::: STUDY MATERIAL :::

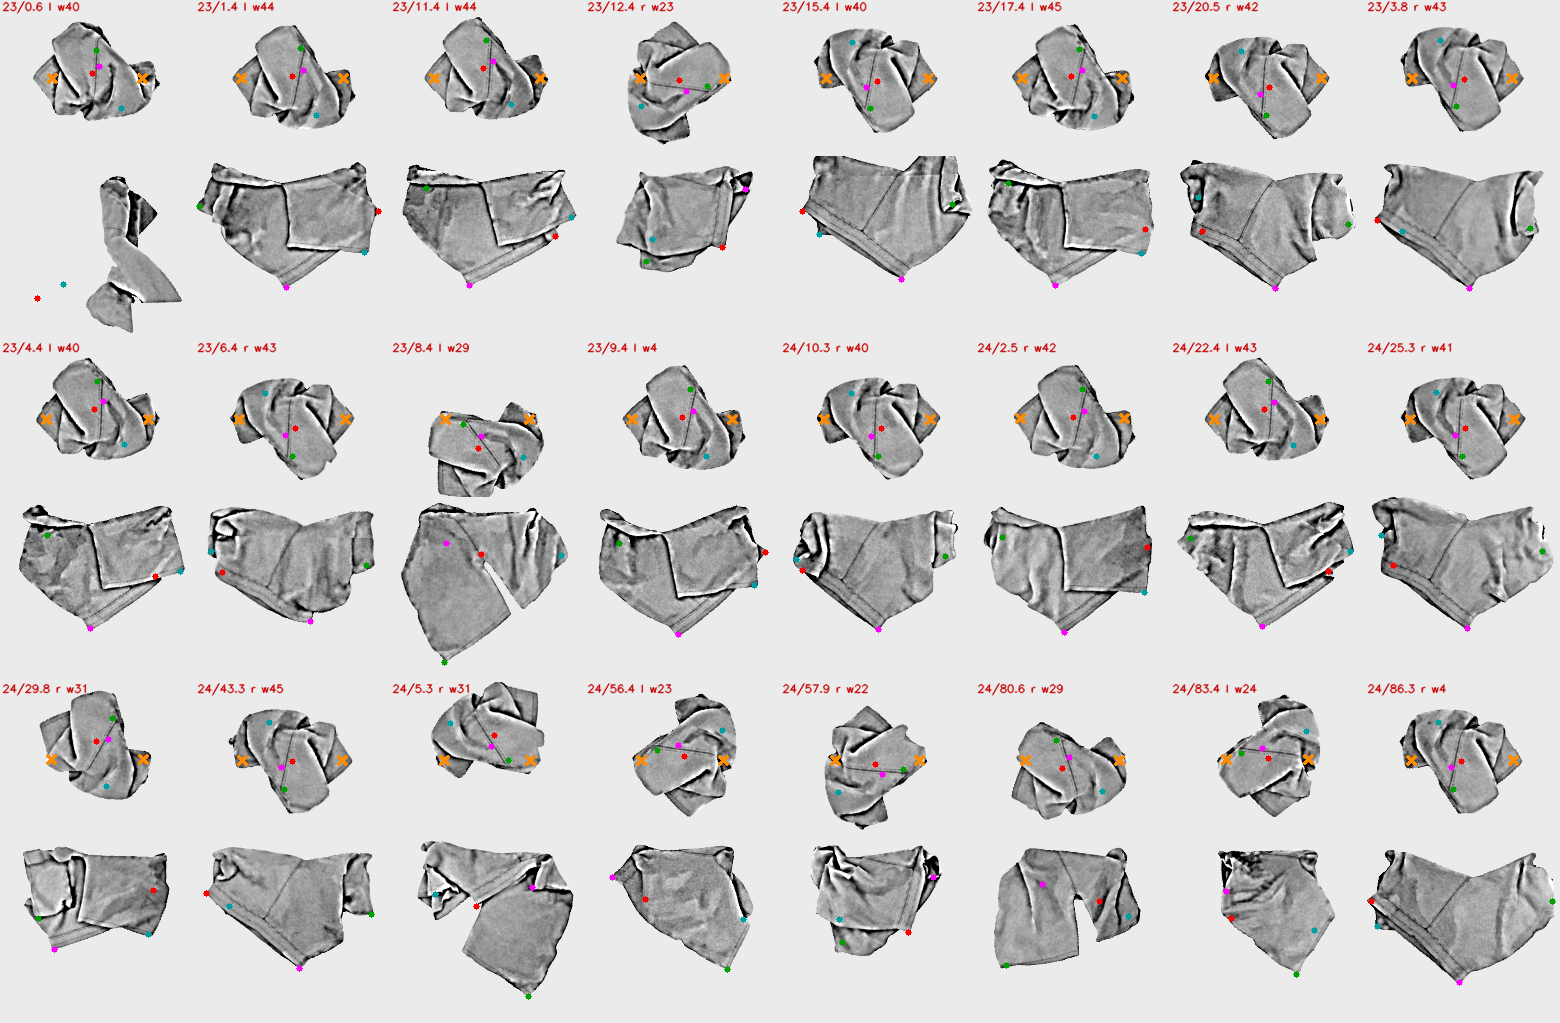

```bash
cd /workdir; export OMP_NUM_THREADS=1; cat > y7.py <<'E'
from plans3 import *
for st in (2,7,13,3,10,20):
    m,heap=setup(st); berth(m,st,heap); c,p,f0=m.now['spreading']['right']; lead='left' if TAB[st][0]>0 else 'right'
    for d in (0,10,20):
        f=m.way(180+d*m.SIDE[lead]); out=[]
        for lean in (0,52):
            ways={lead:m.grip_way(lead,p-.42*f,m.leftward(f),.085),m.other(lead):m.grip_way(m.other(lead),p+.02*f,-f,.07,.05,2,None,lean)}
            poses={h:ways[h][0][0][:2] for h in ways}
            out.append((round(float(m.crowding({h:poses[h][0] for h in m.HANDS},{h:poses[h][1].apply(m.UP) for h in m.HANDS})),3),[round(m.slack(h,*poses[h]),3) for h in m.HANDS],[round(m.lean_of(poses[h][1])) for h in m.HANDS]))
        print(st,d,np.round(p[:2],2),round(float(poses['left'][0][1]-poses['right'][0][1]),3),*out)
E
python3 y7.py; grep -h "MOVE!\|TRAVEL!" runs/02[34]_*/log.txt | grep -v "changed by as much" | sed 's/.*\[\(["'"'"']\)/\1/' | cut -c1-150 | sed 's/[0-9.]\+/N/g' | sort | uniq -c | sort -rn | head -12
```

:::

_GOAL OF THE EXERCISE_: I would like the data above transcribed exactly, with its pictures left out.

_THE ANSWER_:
```bash
cd /workdir; export OMP_NUM_THREADS=1; cat > y7.py <<'E'
from plans3 import *
for st in (2,7,13,3,10,20):
    m,heap=setup(st); berth(m,st,heap); c,p,f0=m.now['spreading']['right']; lead='left' if TAB[st][0]>0 else 'right'
    for d in (0,10,20):
        f=m.way(180+d*m.SIDE[lead]); out=[]
        for lean in (0,52):
            ways={lead:m.grip_way(lead,p-.42*f,m.leftward(f),.085),m.other(lead):m.grip_way(m.other(lead),p+.02*f,-f,.07,.05,2,None,lean)}
            poses={h:ways[h][0][0][:2] for h in ways}
            out.append((round(float(m.crowding({h:poses[h][0] for h in m.HANDS},{h:poses[h][1].apply(m.UP) for h in m.HANDS})),3),[round(m.slack(h,*poses[h]),3) for h in m.HANDS],[round(m.lean_of(poses[h][1])) for h in m.HANDS]))
        print(st,d,np.round(p[:2],2),round(float(poses['left'][0][1]-poses['right'][0][1]),3),*out)
E
python3 y7.py; grep -h "MOVE!\|TRAVEL!" runs/02[34]_*/log.txt | grep -v "changed by as much" | sed 's/.*\[\(["'"'"']\)/\1/' | cut -c1-150 | sed 's/[0-9.]\+/N/g' | sort | uniq -c | sort -rn | head -12
```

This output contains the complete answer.